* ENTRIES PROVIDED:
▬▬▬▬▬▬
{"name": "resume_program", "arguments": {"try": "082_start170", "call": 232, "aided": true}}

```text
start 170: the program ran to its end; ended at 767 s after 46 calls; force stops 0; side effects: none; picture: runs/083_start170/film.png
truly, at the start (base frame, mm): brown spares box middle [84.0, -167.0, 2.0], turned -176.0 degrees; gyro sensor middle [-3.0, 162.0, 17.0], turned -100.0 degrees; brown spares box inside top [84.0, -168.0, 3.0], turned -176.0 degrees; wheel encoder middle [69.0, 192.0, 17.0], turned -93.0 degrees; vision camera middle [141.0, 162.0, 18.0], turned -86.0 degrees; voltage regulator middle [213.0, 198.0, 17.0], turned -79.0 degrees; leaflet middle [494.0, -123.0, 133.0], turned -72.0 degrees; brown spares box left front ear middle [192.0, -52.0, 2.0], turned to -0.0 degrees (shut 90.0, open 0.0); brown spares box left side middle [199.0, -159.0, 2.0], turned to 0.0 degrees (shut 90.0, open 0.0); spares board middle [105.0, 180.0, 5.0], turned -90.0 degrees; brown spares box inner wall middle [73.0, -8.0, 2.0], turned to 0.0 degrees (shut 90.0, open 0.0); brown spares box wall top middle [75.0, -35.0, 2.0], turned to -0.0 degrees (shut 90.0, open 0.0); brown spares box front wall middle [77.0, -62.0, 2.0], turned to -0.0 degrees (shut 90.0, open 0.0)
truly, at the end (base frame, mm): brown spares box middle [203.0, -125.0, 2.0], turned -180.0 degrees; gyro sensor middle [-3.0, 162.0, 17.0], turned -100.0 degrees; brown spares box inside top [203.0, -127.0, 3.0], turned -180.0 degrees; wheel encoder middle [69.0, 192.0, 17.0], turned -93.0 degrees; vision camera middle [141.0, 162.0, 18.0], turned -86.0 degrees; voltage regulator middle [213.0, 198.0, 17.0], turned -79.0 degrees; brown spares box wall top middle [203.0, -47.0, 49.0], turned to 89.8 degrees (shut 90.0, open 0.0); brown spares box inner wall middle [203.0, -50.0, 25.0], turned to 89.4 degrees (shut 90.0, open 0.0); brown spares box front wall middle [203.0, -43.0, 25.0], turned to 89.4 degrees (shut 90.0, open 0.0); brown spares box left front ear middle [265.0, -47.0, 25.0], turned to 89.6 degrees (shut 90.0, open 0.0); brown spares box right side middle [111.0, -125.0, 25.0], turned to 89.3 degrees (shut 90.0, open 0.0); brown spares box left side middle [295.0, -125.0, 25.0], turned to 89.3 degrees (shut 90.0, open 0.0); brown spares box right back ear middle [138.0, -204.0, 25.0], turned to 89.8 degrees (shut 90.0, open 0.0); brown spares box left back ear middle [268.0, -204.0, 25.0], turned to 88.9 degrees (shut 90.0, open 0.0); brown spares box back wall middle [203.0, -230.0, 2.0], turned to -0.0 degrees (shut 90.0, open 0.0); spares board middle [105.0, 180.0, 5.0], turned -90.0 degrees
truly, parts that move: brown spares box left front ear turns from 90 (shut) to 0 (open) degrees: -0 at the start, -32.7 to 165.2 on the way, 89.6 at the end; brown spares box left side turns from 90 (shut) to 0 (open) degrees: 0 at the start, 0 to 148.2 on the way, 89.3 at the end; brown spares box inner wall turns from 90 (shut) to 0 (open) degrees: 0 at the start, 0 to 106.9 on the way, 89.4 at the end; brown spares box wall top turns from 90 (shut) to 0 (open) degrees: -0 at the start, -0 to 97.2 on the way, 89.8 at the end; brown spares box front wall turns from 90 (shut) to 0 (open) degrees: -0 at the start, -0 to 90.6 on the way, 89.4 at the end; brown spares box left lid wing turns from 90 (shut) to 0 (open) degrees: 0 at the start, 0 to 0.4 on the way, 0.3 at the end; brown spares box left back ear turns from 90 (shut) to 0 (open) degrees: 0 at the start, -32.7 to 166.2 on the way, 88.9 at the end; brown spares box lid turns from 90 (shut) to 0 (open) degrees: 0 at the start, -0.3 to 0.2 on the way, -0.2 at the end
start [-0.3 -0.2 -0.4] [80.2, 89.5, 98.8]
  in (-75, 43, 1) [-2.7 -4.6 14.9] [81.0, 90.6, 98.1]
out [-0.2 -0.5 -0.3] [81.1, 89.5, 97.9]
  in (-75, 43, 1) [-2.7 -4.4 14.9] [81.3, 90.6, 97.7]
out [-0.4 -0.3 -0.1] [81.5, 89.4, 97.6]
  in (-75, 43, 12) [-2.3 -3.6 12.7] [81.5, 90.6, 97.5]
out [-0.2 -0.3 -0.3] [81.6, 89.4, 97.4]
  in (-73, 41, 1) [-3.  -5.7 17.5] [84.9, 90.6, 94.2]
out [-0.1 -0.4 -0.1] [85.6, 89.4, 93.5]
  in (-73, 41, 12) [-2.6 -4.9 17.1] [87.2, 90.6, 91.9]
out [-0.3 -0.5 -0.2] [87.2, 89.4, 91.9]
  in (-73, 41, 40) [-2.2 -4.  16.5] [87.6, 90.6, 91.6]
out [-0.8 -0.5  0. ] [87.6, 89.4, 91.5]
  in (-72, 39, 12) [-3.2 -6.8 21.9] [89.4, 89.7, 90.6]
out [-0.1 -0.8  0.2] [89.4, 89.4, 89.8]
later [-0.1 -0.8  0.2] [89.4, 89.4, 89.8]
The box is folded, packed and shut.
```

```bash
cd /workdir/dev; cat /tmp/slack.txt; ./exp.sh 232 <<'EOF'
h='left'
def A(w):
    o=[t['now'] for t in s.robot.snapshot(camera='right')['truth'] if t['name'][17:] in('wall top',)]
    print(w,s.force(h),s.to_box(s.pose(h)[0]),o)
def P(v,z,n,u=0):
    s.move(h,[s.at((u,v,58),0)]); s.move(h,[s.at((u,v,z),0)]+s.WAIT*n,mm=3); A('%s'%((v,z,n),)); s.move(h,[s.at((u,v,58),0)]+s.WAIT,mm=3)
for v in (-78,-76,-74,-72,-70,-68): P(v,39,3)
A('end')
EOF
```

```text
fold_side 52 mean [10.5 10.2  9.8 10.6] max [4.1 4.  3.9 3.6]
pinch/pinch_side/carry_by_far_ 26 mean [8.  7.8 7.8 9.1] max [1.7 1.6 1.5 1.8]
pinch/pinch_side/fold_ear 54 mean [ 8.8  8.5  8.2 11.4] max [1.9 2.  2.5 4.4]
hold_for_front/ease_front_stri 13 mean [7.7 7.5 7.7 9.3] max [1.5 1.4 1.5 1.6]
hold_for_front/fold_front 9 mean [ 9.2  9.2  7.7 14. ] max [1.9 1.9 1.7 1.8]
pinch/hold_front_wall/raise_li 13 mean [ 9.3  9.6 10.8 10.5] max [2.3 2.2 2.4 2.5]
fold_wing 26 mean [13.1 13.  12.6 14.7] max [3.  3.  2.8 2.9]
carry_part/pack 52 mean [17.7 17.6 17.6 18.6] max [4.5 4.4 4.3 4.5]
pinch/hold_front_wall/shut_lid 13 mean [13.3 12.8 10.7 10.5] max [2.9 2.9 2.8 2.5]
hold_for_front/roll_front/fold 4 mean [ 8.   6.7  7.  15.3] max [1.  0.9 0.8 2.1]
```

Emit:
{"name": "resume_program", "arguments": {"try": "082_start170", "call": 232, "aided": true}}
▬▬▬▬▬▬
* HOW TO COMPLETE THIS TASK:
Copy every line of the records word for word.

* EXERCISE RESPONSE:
{"name": "resume_program", "arguments": {"try": "082_start170", "call": 232, "aided": true}}

```text
start 170: the program ran to its end; ended at 767 s after 46 calls; force stops 0; side effects: none; picture: runs/083_start170/film.png
truly, at the start (base frame, mm): brown spares box middle [84.0, -167.0, 2.0], turned -176.0 degrees; gyro sensor middle [-3.0, 162.0, 17.0], turned -100.0 degrees; brown spares box inside top [84.0, -168.0, 3.0], turned -176.0 degrees; wheel encoder middle [69.0, 192.0, 17.0], turned -93.0 degrees; vision camera middle [141.0, 162.0, 18.0], turned -86.0 degrees; voltage regulator middle [213.0, 198.0, 17.0], turned -79.0 degrees; leaflet middle [494.0, -123.0, 133.0], turned -72.0 degrees; brown spares box left front ear middle [192.0, -52.0, 2.0], turned to -0.0 degrees (shut 90.0, open 0.0); brown spares box left side middle [199.0, -159.0, 2.0], turned to 0.0 degrees (shut 90.0, open 0.0); spares board middle [105.0, 180.0, 5.0], turned -90.0 degrees; brown spares box inner wall middle [73.0, -8.0, 2.0], turned to 0.0 degrees (shut 90.0, open 0.0); brown spares box wall top middle [75.0, -35.0, 2.0], turned to -0.0 degrees (shut 90.0, open 0.0); brown spares box front wall middle [77.0, -62.0, 2.0], turned to -0.0 degrees (shut 90.0, open 0.0)
truly, at the end (base frame, mm): brown spares box middle [203.0, -125.0, 2.0], turned -180.0 degrees; gyro sensor middle [-3.0, 162.0, 17.0], turned -100.0 degrees; brown spares box inside top [203.0, -127.0, 3.0], turned -180.0 degrees; wheel encoder middle [69.0, 192.0, 17.0], turned -93.0 degrees; vision camera middle [141.0, 162.0, 18.0], turned -86.0 degrees; voltage regulator middle [213.0, 198.0, 17.0], turned -79.0 degrees; brown spares box wall top middle [203.0, -47.0, 49.0], turned to 89.8 degrees (shut 90.0, open 0.0); brown spares box inner wall middle [203.0, -50.0, 25.0], turned to 89.4 degrees (shut 90.0, open 0.0); brown spares box front wall middle [203.0, -43.0, 25.0], turned to 89.4 degrees (shut 90.0, open 0.0); brown spares box left front ear middle [265.0, -47.0, 25.0], turned to 89.6 degrees (shut 90.0, open 0.0); brown spares box right side middle [111.0, -125.0, 25.0], turned to 89.3 degrees (shut 90.0, open 0.0); brown spares box left side middle [295.0, -125.0, 25.0], turned to 89.3 degrees (shut 90.0, open 0.0); brown spares box right back ear middle [138.0, -204.0, 25.0], turned to 89.8 degrees (shut 90.0, open 0.0); brown spares box left back ear middle [268.0, -204.0, 25.0], turned to 88.9 degrees (shut 90.0, open 0.0); brown spares box back wall middle [203.0, -230.0, 2.0], turned to -0.0 degrees (shut 90.0, open 0.0); spares board middle [105.0, 180.0, 5.0], turned -90.0 degrees
truly, parts that move: brown spares box left front ear turns from 90 (shut) to 0 (open) degrees: -0 at the start, -32.7 to 165.2 on the way, 89.6 at the end; brown spares box left side turns from 90 (shut) to 0 (open) degrees: 0 at the start, 0 to 148.2 on the way, 89.3 at the end; brown spares box inner wall turns from 90 (shut) to 0 (open) degrees: 0 at the start, 0 to 106.9 on the way, 89.4 at the end; brown spares box wall top turns from 90 (shut) to 0 (open) degrees: -0 at the start, -0 to 97.2 on the way, 89.8 at the end; brown spares box front wall turns from 90 (shut) to 0 (open) degrees: -0 at the start, -0 to 90.6 on the way, 89.4 at the end; brown spares box left lid wing turns from 90 (shut) to 0 (open) degrees: 0 at the start, 0 to 0.4 on the way, 0.3 at the end; brown spares box left back ear turns from 90 (shut) to 0 (open) degrees: 0 at the start, -32.7 to 166.2 on the way, 88.9 at the end; brown spares box lid turns from 90 (shut) to 0 (open) degrees: 0 at the start, -0.3 to 0.2 on the way, -0.2 at the end
start [-0.3 -0.2 -0.4] [80.2, 89.5, 98.8]
  in (-75, 43, 1) [-2.7 -4.6 14.9] [81.0, 90.6, 98.1]
out [-0.2 -0.5 -0.3] [81.1, 89.5, 97.9]
  in (-75, 43, 1) [-2.7 -4.4 14.9] [81.3, 90.6, 97.7]
out [-0.4 -0.3 -0.1] [81.5, 89.4, 97.6]
  in (-75, 43, 12) [-2.3 -3.6 12.7] [81.5, 90.6, 97.5]
out [-0.2 -0.3 -0.3] [81.6, 89.4, 97.4]
  in (-73, 41, 1) [-3.  -5.7 17.5] [84.9, 90.6, 94.2]
out [-0.1 -0.4 -0.1] [85.6, 89.4, 93.5]
  in (-73, 41, 12) [-2.6 -4.9 17.1] [87.2, 90.6, 91.9]
out [-0.3 -0.5 -0.2] [87.2, 89.4, 91.9]
  in (-73, 41, 40) [-2.2 -4.  16.5] [87.6, 90.6, 91.6]
out [-0.8 -0.5  0. ] [87.6, 89.4, 91.5]
  in (-72, 39, 12) [-3.2 -6.8 21.9] [89.4, 89.7, 90.6]
out [-0.1 -0.8  0.2] [89.4, 89.4, 89.8]
later [-0.1 -0.8  0.2] [89.4, 89.4, 89.8]
The box is folded, packed and shut.
```

```bash
cd /workdir/dev; cat /tmp/slack.txt; ./exp.sh 232 <<'EOF'
h='left'
def A(w):
    o=[t['now'] for t in s.robot.snapshot(camera='right')['truth'] if t['name'][17:] in('wall top',)]
    print(w,s.force(h),s.to_box(s.pose(h)[0]),o)
def P(v,z,n,u=0):
    s.move(h,[s.at((u,v,58),0)]); s.move(h,[s.at((u,v,z),0)]+s.WAIT*n,mm=3); A('%s'%((v,z,n),)); s.move(h,[s.at((u,v,58),0)]+s.WAIT,mm=3)
for v in (-78,-76,-74,-72,-70,-68): P(v,39,3)
A('end')
EOF
```

```text
fold_side 52 mean [10.5 10.2  9.8 10.6] max [4.1 4.  3.9 3.6]
pinch/pinch_side/carry_by_far_ 26 mean [8.  7.8 7.8 9.1] max [1.7 1.6 1.5 1.8]
pinch/pinch_side/fold_ear 54 mean [ 8.8  8.5  8.2 11.4] max [1.9 2.  2.5 4.4]
hold_for_front/ease_front_stri 13 mean [7.7 7.5 7.7 9.3] max [1.5 1.4 1.5 1.6]
hold_for_front/fold_front 9 mean [ 9.2  9.2  7.7 14. ] max [1.9 1.9 1.7 1.8]
pinch/hold_front_wall/raise_li 13 mean [ 9.3  9.6 10.8 10.5] max [2.3 2.2 2.4 2.5]
fold_wing 26 mean [13.1 13.  12.6 14.7] max [3.  3.  2.8 2.9]
carry_part/pack 52 mean [17.7 17.6 17.6 18.6] max [4.5 4.4 4.3 4.5]
pinch/hold_front_wall/shut_lid 13 mean [13.3 12.8 10.7 10.5] max [2.9 2.9 2.8 2.5]
hold_for_front/roll_front/fold 4 mean [ 8.   6.7  7.  15.3] max [1.  0.9 0.8 2.1]
```

Emit:
{"name": "resume_program", "arguments": {"try": "082_start170", "call": 232, "aided": true}}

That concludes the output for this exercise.